ここでは企画展「源氏物語の1000年」にあわせ、コレクションの中から物語、和歌、謡曲など日本の古典文学や仏教説話、神話、伝説に取材して、独創的な表現を試みた画家たちの物語性ゆたかな作品をご紹介します。
岡倉天心[おかくら・てんしん]の指導のもと明治31年に結成された日本美術院の画家たちは、西洋画法に学びながらも、日本や東洋の歴史、古典文学に取材した伝統的画題に新たな解釈を加え、日本画の大きな流れの一つを形成しました。

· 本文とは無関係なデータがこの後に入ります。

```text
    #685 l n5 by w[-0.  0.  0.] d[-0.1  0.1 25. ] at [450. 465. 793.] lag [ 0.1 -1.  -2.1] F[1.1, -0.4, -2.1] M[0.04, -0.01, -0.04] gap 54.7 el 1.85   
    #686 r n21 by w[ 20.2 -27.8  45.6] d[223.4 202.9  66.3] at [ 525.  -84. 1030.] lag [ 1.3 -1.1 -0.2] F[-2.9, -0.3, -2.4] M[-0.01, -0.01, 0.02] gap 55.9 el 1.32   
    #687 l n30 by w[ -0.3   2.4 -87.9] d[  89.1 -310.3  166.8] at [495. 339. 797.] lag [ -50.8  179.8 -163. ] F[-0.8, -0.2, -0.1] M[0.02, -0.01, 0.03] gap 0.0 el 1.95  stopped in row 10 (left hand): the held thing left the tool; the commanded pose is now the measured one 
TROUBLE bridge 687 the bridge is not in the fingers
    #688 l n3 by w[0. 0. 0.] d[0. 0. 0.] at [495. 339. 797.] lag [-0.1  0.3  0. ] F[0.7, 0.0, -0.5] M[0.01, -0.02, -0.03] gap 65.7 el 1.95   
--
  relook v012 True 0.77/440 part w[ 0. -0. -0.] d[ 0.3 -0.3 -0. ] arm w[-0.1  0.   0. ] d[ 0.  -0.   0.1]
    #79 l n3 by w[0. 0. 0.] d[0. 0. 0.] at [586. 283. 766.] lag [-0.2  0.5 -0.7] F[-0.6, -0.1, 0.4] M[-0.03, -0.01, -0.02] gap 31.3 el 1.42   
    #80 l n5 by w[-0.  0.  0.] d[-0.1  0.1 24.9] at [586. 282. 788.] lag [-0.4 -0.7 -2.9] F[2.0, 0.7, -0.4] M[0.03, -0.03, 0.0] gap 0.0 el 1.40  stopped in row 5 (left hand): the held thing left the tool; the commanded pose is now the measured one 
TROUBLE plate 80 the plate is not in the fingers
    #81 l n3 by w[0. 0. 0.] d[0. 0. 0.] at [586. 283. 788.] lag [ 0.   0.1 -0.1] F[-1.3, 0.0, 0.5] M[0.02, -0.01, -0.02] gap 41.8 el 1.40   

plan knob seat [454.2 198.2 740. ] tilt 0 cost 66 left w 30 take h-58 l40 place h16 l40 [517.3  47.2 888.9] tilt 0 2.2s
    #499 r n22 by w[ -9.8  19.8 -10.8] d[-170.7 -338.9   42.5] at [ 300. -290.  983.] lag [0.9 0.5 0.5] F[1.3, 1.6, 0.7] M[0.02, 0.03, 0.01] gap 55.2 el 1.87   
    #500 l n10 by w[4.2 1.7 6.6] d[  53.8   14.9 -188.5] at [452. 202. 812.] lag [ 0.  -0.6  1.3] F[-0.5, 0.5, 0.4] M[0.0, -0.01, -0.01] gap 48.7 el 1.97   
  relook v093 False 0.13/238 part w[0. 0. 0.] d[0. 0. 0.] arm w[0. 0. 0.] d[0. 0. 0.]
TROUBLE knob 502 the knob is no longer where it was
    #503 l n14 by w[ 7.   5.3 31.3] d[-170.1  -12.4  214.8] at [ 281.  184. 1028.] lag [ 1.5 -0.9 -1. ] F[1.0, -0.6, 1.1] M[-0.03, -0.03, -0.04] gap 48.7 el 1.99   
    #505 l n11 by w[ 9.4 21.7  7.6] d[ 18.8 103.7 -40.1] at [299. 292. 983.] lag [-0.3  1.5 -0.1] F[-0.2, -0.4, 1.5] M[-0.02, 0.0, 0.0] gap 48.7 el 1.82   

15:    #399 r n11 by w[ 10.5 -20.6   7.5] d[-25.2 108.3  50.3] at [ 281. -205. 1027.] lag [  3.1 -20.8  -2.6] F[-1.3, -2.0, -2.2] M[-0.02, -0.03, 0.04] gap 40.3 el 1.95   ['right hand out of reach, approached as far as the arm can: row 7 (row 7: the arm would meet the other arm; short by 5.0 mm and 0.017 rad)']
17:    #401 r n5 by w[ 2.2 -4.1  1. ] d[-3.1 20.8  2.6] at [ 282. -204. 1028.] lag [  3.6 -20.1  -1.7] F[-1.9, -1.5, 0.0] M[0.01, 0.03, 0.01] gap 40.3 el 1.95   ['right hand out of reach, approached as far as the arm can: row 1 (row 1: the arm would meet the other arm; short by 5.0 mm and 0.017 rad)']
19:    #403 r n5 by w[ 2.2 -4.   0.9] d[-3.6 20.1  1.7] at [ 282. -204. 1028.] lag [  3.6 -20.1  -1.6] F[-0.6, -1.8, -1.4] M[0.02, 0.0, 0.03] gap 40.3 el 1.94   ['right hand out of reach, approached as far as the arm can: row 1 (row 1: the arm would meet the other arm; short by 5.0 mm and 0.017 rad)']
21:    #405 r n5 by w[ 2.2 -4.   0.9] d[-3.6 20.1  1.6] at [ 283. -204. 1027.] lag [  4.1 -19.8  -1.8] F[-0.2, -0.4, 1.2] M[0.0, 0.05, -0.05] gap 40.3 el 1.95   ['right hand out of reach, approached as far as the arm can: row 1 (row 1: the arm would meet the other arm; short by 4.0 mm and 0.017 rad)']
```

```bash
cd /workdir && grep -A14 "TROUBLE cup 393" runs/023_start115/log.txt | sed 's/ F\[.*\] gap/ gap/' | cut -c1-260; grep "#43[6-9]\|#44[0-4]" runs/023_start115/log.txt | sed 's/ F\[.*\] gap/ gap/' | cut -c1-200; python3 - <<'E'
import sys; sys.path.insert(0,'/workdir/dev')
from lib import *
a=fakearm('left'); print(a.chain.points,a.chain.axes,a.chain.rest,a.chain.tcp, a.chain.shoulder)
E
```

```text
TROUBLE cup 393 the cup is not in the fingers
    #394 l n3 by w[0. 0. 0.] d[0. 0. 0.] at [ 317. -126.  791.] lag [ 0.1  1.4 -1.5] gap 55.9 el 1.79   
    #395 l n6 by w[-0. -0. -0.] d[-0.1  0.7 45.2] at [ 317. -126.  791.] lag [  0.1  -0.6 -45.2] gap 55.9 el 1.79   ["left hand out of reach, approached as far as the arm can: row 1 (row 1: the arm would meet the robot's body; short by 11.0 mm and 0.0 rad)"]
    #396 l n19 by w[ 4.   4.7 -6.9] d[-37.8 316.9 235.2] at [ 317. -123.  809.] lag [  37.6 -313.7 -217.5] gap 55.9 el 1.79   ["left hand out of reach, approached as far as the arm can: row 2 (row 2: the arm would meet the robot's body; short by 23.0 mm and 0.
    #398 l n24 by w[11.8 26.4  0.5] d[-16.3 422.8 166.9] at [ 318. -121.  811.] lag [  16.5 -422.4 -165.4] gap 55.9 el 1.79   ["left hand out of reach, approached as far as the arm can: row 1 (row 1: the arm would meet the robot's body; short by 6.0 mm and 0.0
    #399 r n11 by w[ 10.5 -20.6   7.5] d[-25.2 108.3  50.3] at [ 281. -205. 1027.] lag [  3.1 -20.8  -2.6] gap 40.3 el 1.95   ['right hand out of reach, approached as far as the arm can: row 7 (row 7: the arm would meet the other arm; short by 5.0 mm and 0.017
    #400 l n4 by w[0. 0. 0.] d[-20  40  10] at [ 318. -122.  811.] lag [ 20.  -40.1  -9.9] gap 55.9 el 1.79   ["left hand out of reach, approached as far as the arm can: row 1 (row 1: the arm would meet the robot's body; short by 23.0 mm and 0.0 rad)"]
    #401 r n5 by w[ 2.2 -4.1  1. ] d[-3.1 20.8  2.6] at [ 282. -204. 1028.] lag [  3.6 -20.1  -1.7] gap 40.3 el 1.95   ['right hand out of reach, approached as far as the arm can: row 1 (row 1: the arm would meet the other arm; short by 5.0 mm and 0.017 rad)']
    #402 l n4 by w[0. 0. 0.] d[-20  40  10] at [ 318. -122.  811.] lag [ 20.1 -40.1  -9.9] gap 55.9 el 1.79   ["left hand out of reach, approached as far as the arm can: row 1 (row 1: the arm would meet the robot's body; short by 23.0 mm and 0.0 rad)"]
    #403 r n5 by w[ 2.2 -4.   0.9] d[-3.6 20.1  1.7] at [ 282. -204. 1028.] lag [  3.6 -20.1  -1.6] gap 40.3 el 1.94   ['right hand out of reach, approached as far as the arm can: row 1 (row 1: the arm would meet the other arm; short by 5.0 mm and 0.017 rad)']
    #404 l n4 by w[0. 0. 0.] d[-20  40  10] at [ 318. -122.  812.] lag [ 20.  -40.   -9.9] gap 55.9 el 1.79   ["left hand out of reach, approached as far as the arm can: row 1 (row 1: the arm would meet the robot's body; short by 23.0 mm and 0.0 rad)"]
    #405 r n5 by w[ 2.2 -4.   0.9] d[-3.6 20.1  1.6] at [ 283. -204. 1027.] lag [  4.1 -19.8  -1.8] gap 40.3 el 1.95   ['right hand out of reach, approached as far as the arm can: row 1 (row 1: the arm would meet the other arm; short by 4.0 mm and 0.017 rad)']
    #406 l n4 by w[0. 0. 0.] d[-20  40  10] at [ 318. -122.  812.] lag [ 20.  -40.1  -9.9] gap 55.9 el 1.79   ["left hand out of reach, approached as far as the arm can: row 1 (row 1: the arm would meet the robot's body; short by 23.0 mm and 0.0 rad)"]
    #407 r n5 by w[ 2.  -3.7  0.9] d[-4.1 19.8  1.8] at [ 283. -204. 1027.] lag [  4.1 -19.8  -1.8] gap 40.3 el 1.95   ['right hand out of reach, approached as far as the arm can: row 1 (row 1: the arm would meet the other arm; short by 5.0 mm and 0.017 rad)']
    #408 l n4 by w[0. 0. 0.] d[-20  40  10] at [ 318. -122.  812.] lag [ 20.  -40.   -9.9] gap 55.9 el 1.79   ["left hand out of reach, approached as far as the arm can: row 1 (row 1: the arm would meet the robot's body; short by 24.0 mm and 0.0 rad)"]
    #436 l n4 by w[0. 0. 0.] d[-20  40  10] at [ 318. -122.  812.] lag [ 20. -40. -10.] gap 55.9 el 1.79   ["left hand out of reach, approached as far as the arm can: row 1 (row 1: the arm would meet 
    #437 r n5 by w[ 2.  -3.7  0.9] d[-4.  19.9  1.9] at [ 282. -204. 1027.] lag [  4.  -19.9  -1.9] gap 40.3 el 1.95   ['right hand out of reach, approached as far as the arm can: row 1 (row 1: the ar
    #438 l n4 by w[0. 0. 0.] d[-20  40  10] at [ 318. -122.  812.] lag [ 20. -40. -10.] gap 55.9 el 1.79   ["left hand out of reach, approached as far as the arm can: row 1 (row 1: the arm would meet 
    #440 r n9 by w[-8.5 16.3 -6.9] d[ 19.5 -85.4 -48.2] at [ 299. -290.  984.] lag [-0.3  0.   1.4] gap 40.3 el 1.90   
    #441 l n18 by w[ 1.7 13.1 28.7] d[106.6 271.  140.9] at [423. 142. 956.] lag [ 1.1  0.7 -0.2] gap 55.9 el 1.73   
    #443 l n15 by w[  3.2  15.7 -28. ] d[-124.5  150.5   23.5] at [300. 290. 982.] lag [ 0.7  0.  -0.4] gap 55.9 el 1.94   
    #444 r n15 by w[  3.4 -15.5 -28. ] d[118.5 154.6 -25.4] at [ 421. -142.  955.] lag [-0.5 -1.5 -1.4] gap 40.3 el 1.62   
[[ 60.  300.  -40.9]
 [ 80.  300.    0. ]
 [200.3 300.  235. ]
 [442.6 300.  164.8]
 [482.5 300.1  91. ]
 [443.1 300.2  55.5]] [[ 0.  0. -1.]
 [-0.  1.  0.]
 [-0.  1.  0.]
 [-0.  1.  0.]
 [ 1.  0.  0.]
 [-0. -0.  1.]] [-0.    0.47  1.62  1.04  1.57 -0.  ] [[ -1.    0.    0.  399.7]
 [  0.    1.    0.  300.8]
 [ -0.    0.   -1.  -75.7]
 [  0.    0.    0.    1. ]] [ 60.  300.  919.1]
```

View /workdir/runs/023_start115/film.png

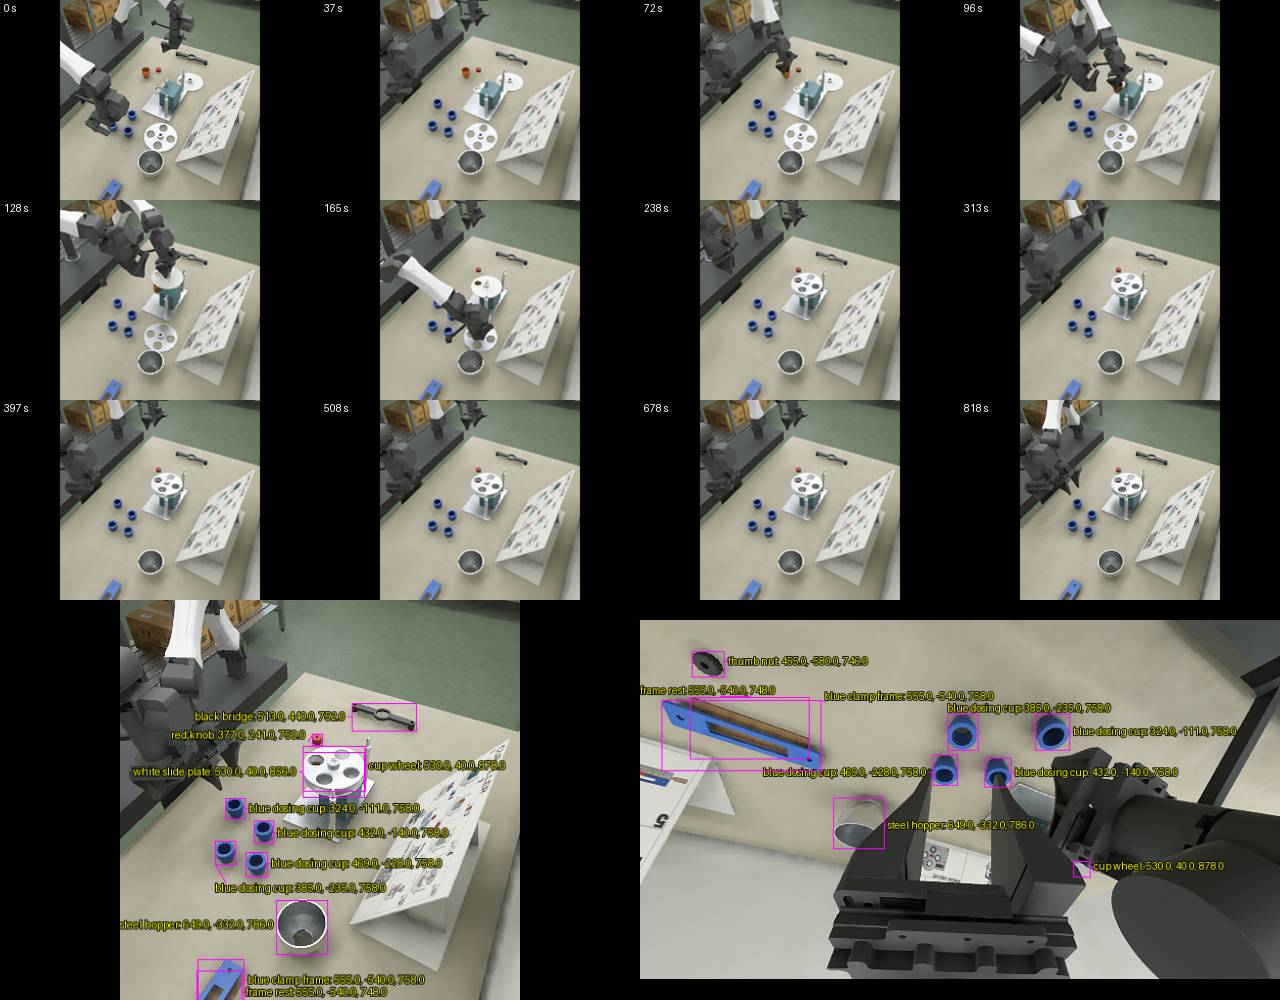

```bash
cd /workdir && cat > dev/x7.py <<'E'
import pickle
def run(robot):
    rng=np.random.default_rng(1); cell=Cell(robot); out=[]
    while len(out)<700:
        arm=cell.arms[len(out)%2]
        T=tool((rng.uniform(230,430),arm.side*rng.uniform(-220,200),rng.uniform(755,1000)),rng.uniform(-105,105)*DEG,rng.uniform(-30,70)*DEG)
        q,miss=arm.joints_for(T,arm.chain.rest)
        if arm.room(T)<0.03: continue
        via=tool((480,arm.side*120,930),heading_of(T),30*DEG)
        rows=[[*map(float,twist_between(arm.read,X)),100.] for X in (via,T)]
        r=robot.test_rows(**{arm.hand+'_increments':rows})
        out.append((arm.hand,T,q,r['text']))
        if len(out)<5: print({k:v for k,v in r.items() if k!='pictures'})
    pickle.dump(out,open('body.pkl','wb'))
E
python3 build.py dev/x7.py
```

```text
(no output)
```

下村観山[しもむら・かんざん]は《闍維》において、仏教説話の一場面を臨場感あふれる劇的場面として描いています。『平家物語』に取材した木村武山[きむら・ぶざん]の《堀河の静》は、義経の愛妾静が堀川邸襲撃の際に、泰然として甲冑を取り出す姿が描かれています。
《闍維》
明治31年
絹本着色
SHIMOMURA Kanzan (1873-1930)
The Cremation of Buddha
1898
Color on silk
《弱法師》
大正4年
絹本着色、双幅
原範行氏・原會津子氏寄贈
SHIMOMURA Kanzan (1873-1930)
"Yoroboshi", from Noh play
1915
Color on silk, a pair of hanging scrolls
Gift from Mr. Hara Noriyuki and Mrs. Hara Etsuko
後進の安田靫彦[やすだ・ゆきひこ]、今村紫紅[いまむら・しこう]、小林古径[こばやし・こけい]らもまた、多くの伝統的画題に取り組みました。ここでは、三者が別々の時期に同じ謡曲に取材した作品を展示します。いずれも須磨の浦で旅の僧が見た一夜の夢物語から、月夜に汐汲みから帰った海女の姉妹、松風と村雨を描いています。靫彦の《松風》は、紅児会第7回展出品画で、歴史主題の写実的な描写に新たな展開をみせた時代の作品です。紫紅と古径の《松風》は、ともに能舞台での様を描いたもので、前者には南画風の筆致を、後者には大和絵を基盤とした上品で清楚な表現を見て取ることができます。
松風
昭和23年
絹本着色、軸
KOBAYASHI Kokei(1883-1957)
Scene from the Tale of "Matsukaze"
1948
Color on silk, hanging scroll
戦後活躍する画家たちは、人間の感情や人生観の今日的な解釈をもとに、物語や歴史に取材した作品を描きました。古典芸能、古典文学に精通した森田曠平[もりた・こうへい]による《蘆刈》には、ストーリーに画家自らのイメージが重ねられ、演劇の舞台を観るような幻想的風景が描かれています。